In Southern California, construction costs have experienced significant fluctuations in recent years. The construction industry in the region has faced a myriad of challenges, including the impact of the pandemic, changes in demand, and supply chain disruptions. These factors have contributed to remarkable shifts in material construction costs. In this post, we’ll delve into the current landscape of construction material costs, examining both the increases and decreases in prices and the factors driving these changes.

Current Construction Material Cost Trends

According to a report from Oxford Economics, prices for key construction materials are expected to continue their downward trajectory in 2023 and 2024. However, they remain significantly higher compared to the pre-pandemic period.

A construction materials report from construction cost data tracking firm Gordian indicates that approximately 82.5% of construction materials have seen substantial cost increases since 2020. On average, these costs have surged by 19%.

At the peak of post-pandemic growth, building material prices were rising at a staggering annualized rate of 24%. The slowdown in this pace can be attributed to actions by the Federal Reserve to tighten monetary policy and a decrease in demand driven by higher interest rates.

Key Cost Increases and Decreases

Steel prices have surged by 22%, with concrete and masonry following closely at a 15% increase. Notably, the availability of concrete and masonry materials has decreased.

The cost of electrical conduit has risen by 12%, while insulation costs have increased by 11%. Brick and structural clay tile prices have expanded by nearly 9% over the past year, and the price of copper wire and cable has seen a substantial 40% increase since February 2020.

On the other hand, there have been significant decreases in costs. Notably, lumber and wood products have dropped by 14.9%, and softwood lumber has experienced a notable decline of 45.1%, although availability has increased. Steel mill products have decreased by 15.1%, and aluminum mill shapes have seen a reduction of 13.0%.

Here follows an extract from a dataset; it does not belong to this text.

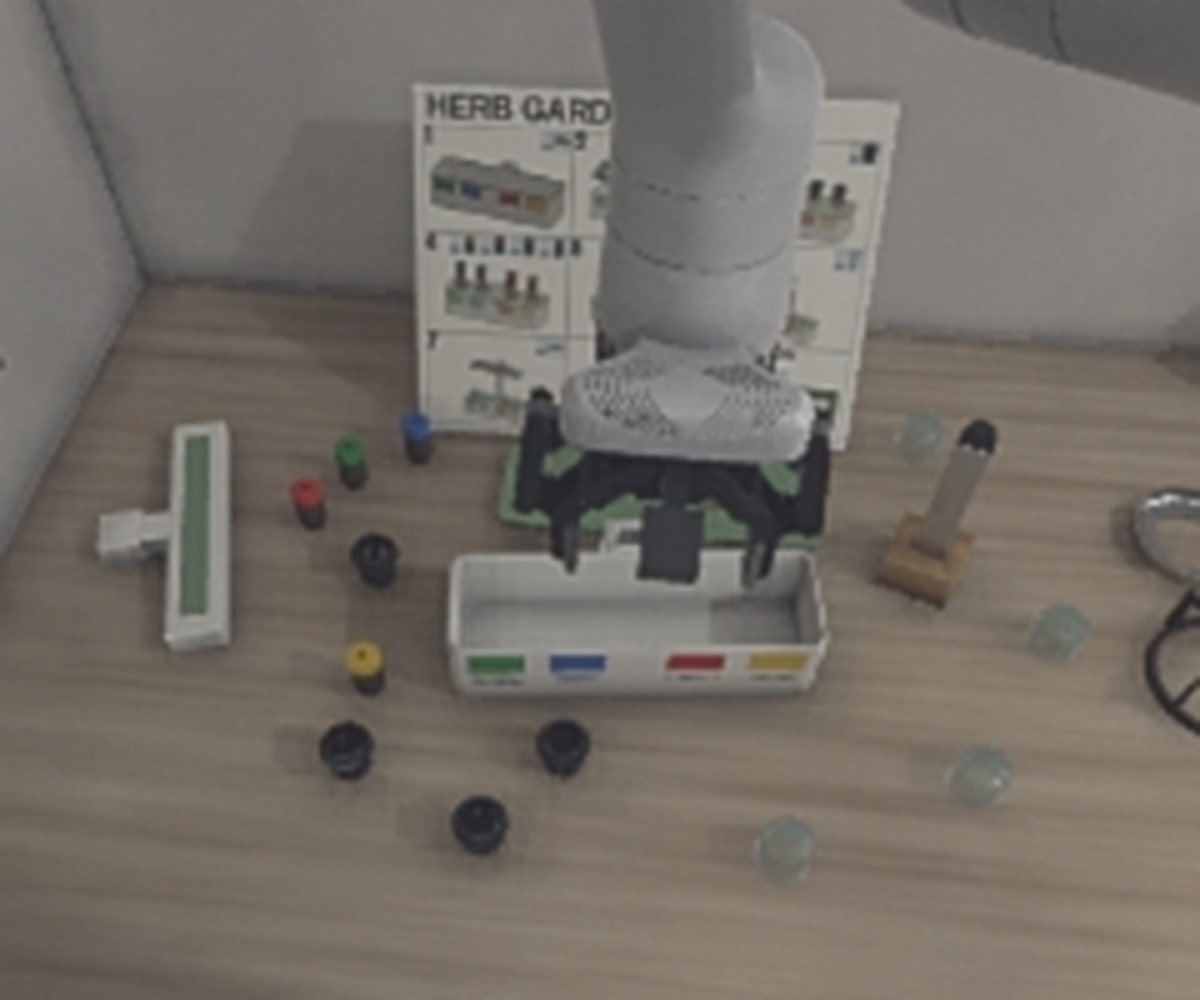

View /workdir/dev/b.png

Sharp declines in energy prices have contributed to lower construction costs. Crude Petroleum prices have dropped by 12.8%, with a substantial 19.4% decrease in diesel fuel, and a whopping 55.8% reduction in natural gas costs.

A Look Ahead

Industry experts anticipate continued fluctuations in construction material costs. While most materials are not expected to return to pre-pandemic levels this year, the consensus is that they should stabilize and not experience the dramatic increases seen in recent times.

According to LinkedIn News, material costs are projected to return to the long-term average of 2.7% by 2024. However, prices are expected to be 25% to 28% higher than they would have been compared to a pre-2020 trajectory.

Several factors, including raw material prices, labor shortages, and market demand, will continue to exert modest upward pressure on costs through 2024. Advancements in technology, such as Building Information Modeling (BIM) and prefabrication techniques, are expected to improve project efficiency and reduce waste, ultimately positively impacting construction costs.

By optimizing design, materials, and construction methods, Value Engineering can also help achieve project goals within budgetary constraints.